Another thing I would like anyone to note is that my sisters and I were very, very quiet and needless to say, peaceful individuals. In retrospect, I think it was that quality about us that had made way for informal truces between us and the notable racists we had in our lives. None of the aforementioned instances or whatever racial discrimination experiences in between and henceforth have been prolonged any longer than an hour by the same individual. There were random spikes of racism by different individuals across different situations, to put it concisely.
In hindsight, I don't know what to make out of the racial intolerances I experienced as a kid. Those unduly racism I had experienced in the later stages of my childhood had a considerable mar on the already thin sheet of confidence I trumpeted around as a child blossoming into the early days of my teenhood. I would often find myself obsessing over a lighter skin shade so I can be likened to a person of a more 'dignified' race, similar to those of my lighter-skinned counterparts. I tried ways to hide my identity as an Indian, making use of the unintelligible fact that most of my peers bought into, that is the notion that Christianity, is a race. I knew for a fact, that this was, as obvious as it sounds, a stupid belief. This is sadly, still a widespread notion. And as sadder as it gets, racism is still on the rise, incongruent with the trend that statistics show of Malaysians today, that there are more literates today as compared to yesterday.

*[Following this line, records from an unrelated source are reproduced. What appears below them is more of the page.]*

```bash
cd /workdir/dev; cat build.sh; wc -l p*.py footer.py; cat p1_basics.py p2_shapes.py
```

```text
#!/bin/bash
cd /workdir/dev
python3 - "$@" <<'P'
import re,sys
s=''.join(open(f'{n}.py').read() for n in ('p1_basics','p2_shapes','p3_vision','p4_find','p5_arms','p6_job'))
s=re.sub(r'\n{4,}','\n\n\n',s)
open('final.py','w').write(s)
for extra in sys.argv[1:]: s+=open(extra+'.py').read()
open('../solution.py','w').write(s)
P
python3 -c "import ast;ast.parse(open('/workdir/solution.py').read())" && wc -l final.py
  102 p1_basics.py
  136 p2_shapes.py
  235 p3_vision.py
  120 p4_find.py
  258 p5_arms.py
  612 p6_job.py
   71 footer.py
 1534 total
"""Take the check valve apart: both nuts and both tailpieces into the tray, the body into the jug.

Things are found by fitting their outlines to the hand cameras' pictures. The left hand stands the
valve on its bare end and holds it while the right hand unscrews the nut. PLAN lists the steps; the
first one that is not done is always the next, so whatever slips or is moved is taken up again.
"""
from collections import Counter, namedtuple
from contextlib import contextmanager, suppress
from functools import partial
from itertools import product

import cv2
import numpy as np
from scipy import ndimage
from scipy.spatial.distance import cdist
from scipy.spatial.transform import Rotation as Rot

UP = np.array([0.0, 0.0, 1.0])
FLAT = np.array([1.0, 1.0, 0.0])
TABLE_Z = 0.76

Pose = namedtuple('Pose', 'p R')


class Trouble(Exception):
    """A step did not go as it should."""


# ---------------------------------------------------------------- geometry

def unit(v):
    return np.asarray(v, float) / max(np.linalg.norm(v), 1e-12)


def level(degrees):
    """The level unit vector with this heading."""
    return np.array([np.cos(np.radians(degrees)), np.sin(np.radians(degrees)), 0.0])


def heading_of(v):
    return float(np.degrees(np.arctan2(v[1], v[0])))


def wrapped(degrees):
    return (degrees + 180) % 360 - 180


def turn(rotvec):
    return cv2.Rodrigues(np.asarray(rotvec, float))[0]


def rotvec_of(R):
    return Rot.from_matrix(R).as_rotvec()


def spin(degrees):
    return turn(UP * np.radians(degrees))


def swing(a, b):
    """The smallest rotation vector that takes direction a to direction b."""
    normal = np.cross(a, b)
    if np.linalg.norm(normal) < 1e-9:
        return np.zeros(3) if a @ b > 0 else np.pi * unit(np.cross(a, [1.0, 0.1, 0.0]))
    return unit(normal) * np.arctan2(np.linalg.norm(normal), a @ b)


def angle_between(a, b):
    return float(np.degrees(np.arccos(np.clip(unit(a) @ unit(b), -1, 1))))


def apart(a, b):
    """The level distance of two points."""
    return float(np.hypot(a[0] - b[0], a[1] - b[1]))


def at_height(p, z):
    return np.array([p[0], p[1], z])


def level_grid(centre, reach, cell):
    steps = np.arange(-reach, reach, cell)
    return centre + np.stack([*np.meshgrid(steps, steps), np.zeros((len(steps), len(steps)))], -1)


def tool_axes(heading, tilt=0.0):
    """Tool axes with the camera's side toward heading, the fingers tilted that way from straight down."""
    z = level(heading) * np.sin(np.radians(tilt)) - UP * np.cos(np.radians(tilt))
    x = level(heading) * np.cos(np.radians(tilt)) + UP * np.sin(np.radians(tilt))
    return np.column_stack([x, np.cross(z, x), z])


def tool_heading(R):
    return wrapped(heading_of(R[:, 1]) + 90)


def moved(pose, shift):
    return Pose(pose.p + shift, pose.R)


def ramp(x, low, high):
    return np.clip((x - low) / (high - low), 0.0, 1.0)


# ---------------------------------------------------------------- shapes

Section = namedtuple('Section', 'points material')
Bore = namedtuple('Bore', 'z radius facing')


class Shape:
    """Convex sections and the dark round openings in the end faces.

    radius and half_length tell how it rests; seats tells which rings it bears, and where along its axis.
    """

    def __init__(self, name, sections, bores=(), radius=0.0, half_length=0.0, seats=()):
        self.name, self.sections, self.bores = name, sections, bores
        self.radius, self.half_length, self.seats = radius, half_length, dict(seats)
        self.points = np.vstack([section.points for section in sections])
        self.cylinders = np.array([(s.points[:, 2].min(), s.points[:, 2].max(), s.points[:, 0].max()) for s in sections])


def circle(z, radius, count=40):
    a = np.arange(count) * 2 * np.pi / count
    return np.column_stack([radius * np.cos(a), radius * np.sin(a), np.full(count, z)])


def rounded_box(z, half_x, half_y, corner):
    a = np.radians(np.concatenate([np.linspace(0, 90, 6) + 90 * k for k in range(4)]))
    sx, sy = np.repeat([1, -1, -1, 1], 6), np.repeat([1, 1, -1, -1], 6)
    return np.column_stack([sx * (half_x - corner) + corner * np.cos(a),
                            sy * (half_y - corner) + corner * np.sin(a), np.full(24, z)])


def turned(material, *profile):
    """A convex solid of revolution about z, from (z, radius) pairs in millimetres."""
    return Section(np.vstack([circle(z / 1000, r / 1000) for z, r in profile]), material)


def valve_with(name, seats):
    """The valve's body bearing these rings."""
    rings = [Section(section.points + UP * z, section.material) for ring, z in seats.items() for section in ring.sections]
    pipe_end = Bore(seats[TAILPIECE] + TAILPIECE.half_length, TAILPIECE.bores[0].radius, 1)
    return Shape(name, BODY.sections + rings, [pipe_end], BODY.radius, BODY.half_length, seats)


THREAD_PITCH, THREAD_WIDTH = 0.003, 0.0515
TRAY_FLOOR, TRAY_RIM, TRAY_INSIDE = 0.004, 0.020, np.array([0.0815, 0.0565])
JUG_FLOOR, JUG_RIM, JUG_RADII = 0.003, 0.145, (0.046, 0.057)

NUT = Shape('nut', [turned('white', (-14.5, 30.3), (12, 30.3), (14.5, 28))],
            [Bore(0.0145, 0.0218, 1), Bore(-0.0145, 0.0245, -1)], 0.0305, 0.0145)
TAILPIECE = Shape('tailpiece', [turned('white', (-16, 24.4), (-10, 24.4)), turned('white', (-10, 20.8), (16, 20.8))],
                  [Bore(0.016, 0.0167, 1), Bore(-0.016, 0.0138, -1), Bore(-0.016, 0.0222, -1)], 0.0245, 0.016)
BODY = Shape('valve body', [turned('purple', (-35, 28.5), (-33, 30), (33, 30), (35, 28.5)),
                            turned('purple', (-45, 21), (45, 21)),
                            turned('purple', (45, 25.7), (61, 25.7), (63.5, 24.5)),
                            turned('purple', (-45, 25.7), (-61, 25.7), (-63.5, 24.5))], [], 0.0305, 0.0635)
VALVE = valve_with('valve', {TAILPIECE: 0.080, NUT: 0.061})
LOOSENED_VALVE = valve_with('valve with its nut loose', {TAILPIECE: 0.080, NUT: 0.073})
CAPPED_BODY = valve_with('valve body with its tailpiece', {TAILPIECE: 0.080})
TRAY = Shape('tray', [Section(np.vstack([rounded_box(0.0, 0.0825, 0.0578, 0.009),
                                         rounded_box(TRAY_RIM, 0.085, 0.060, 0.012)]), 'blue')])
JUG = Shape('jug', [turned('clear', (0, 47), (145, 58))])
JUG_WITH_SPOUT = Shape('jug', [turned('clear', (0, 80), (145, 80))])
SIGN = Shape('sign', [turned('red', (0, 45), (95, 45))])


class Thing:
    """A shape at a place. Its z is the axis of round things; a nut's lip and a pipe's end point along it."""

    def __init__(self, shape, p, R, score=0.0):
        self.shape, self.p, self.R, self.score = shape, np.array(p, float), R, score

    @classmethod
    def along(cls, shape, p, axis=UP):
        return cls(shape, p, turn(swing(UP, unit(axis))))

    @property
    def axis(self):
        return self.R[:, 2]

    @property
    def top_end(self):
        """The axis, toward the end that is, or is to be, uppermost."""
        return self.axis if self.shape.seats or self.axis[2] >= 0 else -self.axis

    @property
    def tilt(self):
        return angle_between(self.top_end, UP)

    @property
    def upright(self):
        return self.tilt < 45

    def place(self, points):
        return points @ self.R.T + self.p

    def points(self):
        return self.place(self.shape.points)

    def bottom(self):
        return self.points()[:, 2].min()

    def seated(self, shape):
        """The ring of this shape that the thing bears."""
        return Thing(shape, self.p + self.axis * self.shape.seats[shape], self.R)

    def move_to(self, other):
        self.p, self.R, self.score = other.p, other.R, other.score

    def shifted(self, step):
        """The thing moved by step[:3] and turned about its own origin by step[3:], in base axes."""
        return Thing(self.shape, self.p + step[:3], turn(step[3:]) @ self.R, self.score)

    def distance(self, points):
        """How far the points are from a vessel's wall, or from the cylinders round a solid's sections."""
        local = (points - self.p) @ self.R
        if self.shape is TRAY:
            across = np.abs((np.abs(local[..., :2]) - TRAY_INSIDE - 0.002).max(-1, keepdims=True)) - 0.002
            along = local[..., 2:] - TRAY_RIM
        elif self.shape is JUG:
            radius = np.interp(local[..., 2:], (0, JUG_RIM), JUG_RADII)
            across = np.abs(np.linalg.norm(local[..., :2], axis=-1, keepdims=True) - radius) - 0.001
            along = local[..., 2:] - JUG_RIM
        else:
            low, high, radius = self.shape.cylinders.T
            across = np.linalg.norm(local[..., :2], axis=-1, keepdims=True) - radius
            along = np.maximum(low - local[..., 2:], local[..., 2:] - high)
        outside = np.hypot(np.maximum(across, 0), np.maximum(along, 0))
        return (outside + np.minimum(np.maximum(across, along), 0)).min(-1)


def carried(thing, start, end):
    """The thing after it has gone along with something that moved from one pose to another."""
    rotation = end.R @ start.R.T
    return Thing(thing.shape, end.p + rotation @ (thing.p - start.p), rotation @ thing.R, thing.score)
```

This leads one to wonder, what is the cause of the widespread racism among society today, especially among Malaysians who have long witnessed a heterogeneous society? What is this deep-seethed, directionless hatred that our younger generations are harbouring toward their brothers of different races? Where is it coming from? What measures are the older generations taking to curb racism and nurture goodwill and promote unity instead?